Il existe des leviers politiques permettant de contrecarrer ces investissements fossiles, comme empêcher leur financement.
Cet exemple de greenwashing souligne plus que jamais l’importance de la presse et sa responsabilité sociale dans le traitement d’enjeux aussi fondamentaux que le réchauffement climatique. Mais au-delà d’une critique de la couverture médiatique de cet événement, il importe également de rappeler qu’il existe des leviers politiques permettant de contrecarrer ces investissements fossiles. Empêcher leur financement pourrait ainsi limiter leur déploiement.
Il serait nécessaire de taxer les superprofits de ces multinationales fossiles et de réinvestir pour financer la transition.

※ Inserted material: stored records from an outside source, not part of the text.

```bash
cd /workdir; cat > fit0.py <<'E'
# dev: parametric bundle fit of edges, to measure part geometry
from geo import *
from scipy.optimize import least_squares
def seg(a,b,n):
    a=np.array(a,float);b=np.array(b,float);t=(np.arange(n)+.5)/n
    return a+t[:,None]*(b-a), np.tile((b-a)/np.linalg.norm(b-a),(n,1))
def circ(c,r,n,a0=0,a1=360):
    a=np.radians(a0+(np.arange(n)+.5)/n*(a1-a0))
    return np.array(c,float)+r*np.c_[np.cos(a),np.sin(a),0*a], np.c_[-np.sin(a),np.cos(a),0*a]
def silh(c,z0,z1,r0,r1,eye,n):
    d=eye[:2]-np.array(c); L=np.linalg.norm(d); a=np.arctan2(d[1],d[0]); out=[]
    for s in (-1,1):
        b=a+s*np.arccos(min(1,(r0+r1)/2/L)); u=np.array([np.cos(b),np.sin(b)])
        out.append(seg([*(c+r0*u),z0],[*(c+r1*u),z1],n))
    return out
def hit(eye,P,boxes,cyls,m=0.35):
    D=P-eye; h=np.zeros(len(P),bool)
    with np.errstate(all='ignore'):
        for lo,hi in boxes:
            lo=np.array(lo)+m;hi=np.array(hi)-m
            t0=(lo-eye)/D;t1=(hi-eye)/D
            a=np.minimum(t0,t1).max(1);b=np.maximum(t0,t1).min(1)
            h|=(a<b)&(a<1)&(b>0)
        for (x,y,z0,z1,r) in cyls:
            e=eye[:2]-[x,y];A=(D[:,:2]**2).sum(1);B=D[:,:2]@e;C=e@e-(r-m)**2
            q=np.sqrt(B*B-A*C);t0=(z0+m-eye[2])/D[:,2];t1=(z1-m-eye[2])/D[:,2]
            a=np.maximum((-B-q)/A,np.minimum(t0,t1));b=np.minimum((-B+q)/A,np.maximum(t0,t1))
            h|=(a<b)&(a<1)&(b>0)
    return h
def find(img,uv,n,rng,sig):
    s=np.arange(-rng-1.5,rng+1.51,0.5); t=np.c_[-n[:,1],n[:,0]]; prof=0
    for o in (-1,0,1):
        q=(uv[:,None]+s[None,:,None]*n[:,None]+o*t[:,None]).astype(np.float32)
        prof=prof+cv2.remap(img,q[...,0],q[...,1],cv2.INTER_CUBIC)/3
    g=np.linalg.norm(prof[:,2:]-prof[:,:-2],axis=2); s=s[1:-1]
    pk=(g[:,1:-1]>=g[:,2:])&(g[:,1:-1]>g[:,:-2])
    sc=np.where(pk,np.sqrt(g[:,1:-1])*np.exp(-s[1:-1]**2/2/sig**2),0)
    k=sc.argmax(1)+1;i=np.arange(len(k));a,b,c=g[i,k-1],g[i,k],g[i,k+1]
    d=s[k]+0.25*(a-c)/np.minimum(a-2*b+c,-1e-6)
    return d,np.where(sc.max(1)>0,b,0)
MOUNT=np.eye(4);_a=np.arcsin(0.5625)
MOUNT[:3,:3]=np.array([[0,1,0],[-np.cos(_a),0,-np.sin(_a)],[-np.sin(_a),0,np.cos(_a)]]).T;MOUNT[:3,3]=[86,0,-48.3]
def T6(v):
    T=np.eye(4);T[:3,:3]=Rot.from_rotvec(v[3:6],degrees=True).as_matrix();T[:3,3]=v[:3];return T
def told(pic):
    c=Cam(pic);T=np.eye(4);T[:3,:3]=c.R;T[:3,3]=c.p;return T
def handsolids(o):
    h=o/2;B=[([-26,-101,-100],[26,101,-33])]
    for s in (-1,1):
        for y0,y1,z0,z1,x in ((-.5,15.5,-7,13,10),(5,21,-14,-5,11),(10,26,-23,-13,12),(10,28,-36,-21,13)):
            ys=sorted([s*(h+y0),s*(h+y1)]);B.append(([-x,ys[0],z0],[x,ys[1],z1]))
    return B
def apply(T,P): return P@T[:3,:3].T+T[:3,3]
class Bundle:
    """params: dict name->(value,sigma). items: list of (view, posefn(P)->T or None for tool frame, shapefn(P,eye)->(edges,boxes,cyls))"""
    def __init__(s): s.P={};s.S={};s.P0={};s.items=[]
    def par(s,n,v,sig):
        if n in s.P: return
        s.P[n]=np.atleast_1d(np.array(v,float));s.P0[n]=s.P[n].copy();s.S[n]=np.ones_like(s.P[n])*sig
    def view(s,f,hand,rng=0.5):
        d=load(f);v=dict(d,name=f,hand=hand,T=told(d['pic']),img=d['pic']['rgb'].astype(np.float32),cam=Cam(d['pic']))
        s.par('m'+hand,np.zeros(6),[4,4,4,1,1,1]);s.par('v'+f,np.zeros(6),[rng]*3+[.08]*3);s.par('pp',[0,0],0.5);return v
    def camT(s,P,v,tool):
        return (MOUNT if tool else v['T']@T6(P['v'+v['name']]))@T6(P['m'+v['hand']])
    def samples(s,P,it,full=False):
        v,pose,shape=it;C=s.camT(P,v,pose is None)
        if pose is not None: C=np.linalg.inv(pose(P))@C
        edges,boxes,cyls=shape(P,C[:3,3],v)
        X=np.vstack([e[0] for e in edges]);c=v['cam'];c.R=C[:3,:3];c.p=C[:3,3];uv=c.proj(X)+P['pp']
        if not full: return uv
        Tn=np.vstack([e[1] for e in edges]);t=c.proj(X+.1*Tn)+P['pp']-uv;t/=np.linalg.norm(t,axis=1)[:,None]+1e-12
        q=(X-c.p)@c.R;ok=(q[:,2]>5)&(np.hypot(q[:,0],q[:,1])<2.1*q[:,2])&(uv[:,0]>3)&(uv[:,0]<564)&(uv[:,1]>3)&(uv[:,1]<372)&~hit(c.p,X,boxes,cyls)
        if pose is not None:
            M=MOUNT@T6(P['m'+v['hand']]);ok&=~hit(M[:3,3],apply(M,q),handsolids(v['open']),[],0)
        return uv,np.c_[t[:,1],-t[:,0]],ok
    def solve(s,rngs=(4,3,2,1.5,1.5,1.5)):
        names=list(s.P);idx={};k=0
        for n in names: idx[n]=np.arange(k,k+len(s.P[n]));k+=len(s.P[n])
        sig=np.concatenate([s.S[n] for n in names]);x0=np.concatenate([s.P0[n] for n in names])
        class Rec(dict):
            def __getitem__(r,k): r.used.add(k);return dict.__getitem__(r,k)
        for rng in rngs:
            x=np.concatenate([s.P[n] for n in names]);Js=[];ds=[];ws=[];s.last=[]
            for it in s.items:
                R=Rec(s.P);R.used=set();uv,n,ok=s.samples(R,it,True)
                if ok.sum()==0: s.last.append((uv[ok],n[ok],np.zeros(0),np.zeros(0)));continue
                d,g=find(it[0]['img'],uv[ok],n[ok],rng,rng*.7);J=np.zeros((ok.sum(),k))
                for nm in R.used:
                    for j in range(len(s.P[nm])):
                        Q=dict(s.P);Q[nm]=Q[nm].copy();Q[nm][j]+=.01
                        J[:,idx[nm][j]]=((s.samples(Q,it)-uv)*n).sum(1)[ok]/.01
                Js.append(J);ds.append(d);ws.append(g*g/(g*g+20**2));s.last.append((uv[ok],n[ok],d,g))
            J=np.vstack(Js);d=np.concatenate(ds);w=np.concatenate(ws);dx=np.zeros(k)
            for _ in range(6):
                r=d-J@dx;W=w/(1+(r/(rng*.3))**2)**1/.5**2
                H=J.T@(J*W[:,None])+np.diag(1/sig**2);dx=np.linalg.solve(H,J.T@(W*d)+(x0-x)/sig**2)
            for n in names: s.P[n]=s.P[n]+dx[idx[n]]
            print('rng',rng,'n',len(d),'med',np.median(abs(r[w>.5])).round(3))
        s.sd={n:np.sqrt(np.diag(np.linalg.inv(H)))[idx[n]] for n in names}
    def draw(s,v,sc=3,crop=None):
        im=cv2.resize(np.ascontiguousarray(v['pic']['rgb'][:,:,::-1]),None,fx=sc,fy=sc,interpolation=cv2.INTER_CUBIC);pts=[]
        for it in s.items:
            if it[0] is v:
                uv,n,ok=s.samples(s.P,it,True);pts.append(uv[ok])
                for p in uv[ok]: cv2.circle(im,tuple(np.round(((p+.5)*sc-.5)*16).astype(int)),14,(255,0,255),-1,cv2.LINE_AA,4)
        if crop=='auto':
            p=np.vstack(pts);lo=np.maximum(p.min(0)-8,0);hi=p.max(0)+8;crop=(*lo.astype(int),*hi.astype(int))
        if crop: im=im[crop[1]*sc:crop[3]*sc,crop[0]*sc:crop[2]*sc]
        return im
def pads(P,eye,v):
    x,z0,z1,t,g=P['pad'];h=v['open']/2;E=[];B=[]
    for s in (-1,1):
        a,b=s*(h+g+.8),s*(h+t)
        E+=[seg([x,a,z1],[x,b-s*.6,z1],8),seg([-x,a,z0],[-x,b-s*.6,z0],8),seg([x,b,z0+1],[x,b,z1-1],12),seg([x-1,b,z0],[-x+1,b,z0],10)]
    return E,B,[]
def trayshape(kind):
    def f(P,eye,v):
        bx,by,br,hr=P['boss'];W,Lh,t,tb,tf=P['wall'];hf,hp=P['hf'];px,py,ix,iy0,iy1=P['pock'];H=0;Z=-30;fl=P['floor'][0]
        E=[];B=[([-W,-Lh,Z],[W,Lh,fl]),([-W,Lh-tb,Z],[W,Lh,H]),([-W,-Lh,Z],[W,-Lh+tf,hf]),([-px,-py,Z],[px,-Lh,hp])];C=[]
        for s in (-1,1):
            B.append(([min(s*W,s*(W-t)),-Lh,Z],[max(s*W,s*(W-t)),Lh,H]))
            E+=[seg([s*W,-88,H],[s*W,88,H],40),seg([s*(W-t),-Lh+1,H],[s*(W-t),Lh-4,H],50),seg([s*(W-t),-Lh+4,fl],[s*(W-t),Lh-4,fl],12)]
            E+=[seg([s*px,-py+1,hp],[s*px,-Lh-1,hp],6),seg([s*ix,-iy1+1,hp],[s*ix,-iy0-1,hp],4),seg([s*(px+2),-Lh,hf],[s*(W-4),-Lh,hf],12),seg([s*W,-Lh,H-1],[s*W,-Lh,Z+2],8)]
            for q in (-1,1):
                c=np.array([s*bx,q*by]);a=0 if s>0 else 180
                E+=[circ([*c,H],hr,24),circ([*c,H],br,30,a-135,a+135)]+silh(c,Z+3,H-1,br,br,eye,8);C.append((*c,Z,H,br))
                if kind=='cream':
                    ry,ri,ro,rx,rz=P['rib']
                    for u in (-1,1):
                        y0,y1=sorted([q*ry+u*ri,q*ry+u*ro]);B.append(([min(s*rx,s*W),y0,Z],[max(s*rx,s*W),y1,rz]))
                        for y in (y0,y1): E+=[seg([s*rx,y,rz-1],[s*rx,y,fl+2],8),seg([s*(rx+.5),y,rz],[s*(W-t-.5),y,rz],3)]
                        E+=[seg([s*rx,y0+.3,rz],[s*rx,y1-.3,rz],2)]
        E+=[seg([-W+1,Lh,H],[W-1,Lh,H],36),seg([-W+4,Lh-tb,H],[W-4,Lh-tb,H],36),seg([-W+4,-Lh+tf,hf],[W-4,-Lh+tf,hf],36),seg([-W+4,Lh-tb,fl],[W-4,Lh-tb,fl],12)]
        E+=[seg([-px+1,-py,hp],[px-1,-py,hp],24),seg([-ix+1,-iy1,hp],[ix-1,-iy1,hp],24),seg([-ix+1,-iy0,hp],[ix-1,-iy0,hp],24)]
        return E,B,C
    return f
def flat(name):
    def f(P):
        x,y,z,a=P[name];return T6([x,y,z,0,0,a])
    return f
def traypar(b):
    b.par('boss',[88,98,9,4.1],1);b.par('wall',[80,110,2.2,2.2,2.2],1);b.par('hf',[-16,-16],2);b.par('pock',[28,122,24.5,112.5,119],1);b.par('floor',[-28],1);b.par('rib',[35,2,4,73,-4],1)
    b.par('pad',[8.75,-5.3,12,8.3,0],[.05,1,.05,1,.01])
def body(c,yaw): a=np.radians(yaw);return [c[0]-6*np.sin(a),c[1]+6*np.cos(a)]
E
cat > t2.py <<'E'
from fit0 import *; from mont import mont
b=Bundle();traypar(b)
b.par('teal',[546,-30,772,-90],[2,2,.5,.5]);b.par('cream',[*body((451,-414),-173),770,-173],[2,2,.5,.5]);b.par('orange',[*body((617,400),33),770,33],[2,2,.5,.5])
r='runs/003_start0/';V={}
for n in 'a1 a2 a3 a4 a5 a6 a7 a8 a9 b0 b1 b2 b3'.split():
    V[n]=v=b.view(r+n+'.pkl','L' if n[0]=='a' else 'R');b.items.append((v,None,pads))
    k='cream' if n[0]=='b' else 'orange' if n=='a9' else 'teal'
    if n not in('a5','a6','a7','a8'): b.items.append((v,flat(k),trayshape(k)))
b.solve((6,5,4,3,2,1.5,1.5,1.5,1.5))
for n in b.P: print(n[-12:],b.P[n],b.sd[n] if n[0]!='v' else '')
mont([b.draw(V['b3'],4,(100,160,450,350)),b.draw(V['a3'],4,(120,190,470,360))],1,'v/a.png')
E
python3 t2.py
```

Selon un rapport de l’ONG Fairfin, les banques opérant en Belgique depuis le début de l’année 2021 ont cependant accordé près de 11 milliards d’euros de soutien aux 15 plus grandes multinationales fossiles. Au niveau mondial, le financement fossile des banques atteignait 670 milliards d’€ en 2022, selon le rapport « Banking to Climate Chaos » de l’ONG Reclaim finance.
Au niveau national, il serait nécessaire de taxer les superprofits de ces multinationales fossiles et de réinvestir ces recettes fiscales pour le financement de la transition. Rappelons, que les profits de ces multinationales fossiles se sont envolés à l’issue de l’invasion de l’Ukraine par la Russie. TotalEnergies a ainsi fait 20,5 milliards de profit en 2022, soit 28% de plus qu’en 2021. Il faudrait par ailleurs progressivement mettre fin aux subventions directes et indirectes des énergies fossiles. En 2023, celles-ci sont estimées par le SPF Finances à 14,7 milliards d’euros, uniquement pour le niveau fédéral.
…et des mouvements citoyens
Face à l’inaction et à la désinformation, les actions de Code rouge nous rappellent donc que des politiques climatiques ambitieuses sont urgentes si nous voulons faire cesser les pratiques trompeuses de TotalEnergies et mener une véritable transition. Jusqu’à ce que ce soit le cas, la désobéissance civile restera plus que jamais un recours à la fois nécessaire et légitime.